The availability of a plethora of replacement investigators through passengers boarding and disembarking from the train along its route, even from among the crew, makes new PCs easy to introduce... yet hard to integrate as only the investigators from the beginning will appreciate the full story. I would suggest any replacement investigators be introduced by way of "your relative's stuff showed up via courier/post - part of your relative's estate demands that you continue his/her task" or somesuch.

Having respectable combat capability is a must, one could do very well with investing INT points into dodge, martial arts, punch, a melee weapon and an easily concealed handgun (such as the M1918 or even better the 'Broomhandle' Mauser). Use the combination of EDU + Occupation to collect decent language skills and - cooperating with the rest of the players - the 'usual suspects' of social/investigative skills.

HotOE would definitely reward a chargen session with the Keeper supplying the basics necessary for the creation of successful investigators.

I look forward to my other group getting to play the updated HotOE late this year or more likely / perhaps sometime next year.

~squiggle~


GM Hands of Fate wrote:
Brother Faust the Elder wrote:
26 investigators bought the farm in the blood-drenched finale to this version of the notorious Horror on the Orient Express.
Impressive. I have yet to play CoC. I have the game, but my friends hold too tightly to their characters, and don't want to die or go insane. All the games I have tried to play in have been PBP and the GM has been consumed by Elder Gods within 3 weeks.

The setup here was to transcribe the provided passengers and crew/staff of the train into investigators for the players to use and have abused. None of the "real" investigators were harmed, on purpose.
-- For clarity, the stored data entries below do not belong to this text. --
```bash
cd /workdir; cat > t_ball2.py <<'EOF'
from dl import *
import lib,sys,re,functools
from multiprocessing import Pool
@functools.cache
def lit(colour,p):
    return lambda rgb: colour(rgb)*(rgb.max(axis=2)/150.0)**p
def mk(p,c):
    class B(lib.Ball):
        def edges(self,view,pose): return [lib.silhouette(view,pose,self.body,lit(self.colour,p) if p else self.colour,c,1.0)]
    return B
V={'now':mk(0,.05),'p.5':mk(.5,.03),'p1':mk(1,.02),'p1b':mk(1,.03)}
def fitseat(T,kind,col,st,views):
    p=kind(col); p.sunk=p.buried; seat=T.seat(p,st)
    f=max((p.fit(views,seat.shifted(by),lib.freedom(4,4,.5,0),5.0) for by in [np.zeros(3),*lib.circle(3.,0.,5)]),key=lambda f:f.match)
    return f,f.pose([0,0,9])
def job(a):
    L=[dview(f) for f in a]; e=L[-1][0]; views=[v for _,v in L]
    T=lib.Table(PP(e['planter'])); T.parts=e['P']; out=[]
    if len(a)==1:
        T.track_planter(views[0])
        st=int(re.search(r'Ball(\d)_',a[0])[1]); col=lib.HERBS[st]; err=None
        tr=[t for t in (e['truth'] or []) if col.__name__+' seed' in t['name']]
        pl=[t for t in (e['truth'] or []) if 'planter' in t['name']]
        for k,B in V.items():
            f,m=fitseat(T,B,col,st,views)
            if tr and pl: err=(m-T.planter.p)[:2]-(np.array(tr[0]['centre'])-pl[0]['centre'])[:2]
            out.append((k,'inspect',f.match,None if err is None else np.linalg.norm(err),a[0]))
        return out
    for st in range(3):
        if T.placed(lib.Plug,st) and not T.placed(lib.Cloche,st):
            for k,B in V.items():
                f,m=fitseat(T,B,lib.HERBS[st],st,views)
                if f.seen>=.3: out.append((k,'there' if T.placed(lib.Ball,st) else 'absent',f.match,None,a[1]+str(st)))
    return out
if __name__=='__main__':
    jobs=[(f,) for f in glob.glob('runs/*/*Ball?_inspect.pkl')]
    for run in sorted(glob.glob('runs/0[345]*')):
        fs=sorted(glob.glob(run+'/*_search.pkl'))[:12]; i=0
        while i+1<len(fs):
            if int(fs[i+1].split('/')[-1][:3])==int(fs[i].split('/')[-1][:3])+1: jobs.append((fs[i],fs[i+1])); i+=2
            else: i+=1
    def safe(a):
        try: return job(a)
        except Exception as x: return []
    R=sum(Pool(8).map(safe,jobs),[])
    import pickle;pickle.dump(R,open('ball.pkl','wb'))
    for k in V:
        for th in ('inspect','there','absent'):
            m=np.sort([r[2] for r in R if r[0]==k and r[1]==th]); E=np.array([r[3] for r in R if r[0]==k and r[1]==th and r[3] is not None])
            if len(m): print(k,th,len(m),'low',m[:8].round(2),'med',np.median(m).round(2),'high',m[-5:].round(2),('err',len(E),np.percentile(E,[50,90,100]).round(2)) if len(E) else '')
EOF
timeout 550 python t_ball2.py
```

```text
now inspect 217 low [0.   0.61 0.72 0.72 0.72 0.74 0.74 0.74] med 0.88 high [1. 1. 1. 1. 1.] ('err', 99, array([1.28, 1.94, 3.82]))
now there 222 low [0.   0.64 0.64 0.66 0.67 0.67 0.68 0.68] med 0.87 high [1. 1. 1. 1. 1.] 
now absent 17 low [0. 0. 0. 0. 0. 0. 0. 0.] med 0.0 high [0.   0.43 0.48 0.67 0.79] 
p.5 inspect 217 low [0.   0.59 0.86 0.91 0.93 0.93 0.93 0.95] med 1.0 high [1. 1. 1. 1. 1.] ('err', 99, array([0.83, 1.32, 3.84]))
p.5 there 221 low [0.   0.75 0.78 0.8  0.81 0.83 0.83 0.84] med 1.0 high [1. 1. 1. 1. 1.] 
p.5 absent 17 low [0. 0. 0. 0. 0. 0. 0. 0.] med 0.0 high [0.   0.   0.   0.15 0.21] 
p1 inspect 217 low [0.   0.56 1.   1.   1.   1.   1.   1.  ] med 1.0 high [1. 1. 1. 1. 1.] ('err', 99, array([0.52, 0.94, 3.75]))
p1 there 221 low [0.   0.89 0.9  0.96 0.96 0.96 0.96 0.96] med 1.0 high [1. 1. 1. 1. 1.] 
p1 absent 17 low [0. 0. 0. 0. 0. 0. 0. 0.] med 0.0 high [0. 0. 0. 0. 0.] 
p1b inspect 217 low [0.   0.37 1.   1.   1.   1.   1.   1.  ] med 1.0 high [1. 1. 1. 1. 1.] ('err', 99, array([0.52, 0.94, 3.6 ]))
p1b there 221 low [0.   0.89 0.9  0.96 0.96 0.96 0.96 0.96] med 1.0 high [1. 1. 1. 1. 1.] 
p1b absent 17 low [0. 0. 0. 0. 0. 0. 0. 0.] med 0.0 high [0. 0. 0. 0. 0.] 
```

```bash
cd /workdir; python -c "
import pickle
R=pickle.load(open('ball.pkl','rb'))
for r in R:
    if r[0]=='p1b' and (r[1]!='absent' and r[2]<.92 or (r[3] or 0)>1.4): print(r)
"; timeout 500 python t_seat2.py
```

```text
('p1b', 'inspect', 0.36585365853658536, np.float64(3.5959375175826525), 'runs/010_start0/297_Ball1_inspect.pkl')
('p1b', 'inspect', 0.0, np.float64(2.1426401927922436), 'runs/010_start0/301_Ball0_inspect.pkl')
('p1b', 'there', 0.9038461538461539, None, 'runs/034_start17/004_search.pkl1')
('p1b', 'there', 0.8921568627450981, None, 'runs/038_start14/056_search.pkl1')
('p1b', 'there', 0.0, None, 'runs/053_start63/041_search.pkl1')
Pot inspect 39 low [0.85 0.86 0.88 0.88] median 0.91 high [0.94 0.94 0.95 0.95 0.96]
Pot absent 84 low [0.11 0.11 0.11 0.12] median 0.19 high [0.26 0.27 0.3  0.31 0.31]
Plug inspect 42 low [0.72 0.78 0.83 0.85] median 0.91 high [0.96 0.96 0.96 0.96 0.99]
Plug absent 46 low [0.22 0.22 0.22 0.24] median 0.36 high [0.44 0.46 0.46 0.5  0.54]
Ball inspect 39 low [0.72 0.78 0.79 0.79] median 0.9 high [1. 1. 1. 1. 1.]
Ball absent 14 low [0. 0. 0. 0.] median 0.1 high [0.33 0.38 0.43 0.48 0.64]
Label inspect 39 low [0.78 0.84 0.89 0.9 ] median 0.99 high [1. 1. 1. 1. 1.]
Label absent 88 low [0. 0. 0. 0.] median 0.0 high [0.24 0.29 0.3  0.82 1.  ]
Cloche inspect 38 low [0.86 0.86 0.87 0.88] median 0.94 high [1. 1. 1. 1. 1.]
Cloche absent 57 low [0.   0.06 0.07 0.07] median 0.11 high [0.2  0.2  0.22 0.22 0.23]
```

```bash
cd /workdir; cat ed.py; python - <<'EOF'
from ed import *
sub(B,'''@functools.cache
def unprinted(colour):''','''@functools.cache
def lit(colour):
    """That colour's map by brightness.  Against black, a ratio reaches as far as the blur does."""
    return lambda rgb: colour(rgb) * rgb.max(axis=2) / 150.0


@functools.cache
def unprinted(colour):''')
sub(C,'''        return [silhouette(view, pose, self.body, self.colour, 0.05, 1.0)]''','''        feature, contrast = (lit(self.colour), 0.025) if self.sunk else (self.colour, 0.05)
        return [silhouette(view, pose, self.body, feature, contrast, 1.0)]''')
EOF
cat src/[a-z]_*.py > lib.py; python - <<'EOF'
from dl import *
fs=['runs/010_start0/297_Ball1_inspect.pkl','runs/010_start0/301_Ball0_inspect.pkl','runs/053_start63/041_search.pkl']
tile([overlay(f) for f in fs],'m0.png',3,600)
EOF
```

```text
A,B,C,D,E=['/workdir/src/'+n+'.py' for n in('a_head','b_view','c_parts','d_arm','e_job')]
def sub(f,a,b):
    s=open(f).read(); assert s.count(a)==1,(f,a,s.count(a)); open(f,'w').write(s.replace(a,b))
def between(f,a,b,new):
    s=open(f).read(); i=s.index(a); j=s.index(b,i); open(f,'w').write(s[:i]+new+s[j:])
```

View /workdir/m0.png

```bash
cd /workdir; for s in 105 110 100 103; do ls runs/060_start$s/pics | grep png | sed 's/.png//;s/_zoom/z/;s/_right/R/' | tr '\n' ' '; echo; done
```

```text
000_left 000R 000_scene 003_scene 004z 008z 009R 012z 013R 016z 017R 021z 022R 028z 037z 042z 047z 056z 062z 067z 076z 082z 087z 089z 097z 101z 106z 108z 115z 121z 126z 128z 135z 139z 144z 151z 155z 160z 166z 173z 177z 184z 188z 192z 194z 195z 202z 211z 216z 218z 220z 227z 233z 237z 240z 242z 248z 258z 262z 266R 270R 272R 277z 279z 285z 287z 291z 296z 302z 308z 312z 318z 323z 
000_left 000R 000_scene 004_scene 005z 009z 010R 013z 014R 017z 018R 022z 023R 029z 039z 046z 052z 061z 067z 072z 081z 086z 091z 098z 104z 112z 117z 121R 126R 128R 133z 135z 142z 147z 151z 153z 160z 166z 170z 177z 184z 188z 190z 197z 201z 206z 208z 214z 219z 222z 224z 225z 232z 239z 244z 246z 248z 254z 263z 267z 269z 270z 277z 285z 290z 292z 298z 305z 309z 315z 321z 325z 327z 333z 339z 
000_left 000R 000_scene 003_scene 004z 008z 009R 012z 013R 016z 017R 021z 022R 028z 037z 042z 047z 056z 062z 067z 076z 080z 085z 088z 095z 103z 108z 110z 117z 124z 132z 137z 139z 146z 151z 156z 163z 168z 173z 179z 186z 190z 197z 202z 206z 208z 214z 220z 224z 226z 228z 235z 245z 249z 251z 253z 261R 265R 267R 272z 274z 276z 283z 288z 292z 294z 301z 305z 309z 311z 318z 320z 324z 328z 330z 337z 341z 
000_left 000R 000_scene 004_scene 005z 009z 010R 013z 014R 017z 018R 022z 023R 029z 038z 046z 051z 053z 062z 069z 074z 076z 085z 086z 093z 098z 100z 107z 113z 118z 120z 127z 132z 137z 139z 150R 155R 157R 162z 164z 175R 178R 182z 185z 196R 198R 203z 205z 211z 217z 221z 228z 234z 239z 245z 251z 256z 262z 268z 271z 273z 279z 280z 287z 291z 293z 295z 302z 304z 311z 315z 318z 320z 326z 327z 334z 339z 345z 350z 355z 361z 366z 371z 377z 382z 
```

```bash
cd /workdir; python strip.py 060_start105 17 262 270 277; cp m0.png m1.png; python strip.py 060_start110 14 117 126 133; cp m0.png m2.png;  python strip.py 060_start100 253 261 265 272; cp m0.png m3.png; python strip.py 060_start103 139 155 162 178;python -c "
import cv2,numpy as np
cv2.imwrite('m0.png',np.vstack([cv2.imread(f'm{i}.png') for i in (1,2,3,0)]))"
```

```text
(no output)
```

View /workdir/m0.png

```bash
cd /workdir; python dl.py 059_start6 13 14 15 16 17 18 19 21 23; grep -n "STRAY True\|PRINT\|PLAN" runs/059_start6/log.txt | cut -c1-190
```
The players loved it I think.

Call of Cthulhu is a very easy game to make characters for, it is quick to play, and a very welcome change of pace from the more rules-intensive games (such as Pathfinder).

It is a lot of fun if no one takes it too seriously, as investigators often meet horrible fates, go insane or get eaten while simultaneously gibbering from an ill-timed uncovery of a cosmic truth.

~squiggle~


1 person marked this as a favorite.
Aberzombie wrote:
I believe that every day I look forward more and more to getting the hell out of Philly.

I believe that the Horde will look forward to shambling forth from its new "ground zero" when you do.


Sweet, the ... preparatory materials' shelf life is good until a bit after that.

~squiggle~


1 person marked this as a favorite.
Aberzombie wrote:
I believe the next few months could be the most insane of my life.

I believe that the rest of the Horde wants to know more.


Crazed Cultist wrote:

Ia! Ia!

The Old Ones crave fresh blood and meat!

The Old Ones shall feast very well during this campaign, oh sane one.

~squiggle~


Do you have or admit to ever having a cutie mark?


Cheap constructs still cost a good deal more than animated corpses do.

You also get XP for making the corpses in the first place...

;)


They're only unholy if you create them on desecrated ground.

<.<
>.>

What?


Macharius wrote:
Brother Faust the Elder wrote:
3/4ths casualties with an 87% fatality rate is pretty commendable.

Huzzah!

What were your players' reactions to this, and what are your afterthoughts now that the game has come to a close?

The players early on came to grips with BRP's fundamentally lethal combat system.

The original HotOE is a hallmark campaign. The upcoming version to be released this August at GenCon should be a substantial improvement. That is what I intend to GM for the 'Sunday crew' at such time as the desire is to take a break from Pathfinder.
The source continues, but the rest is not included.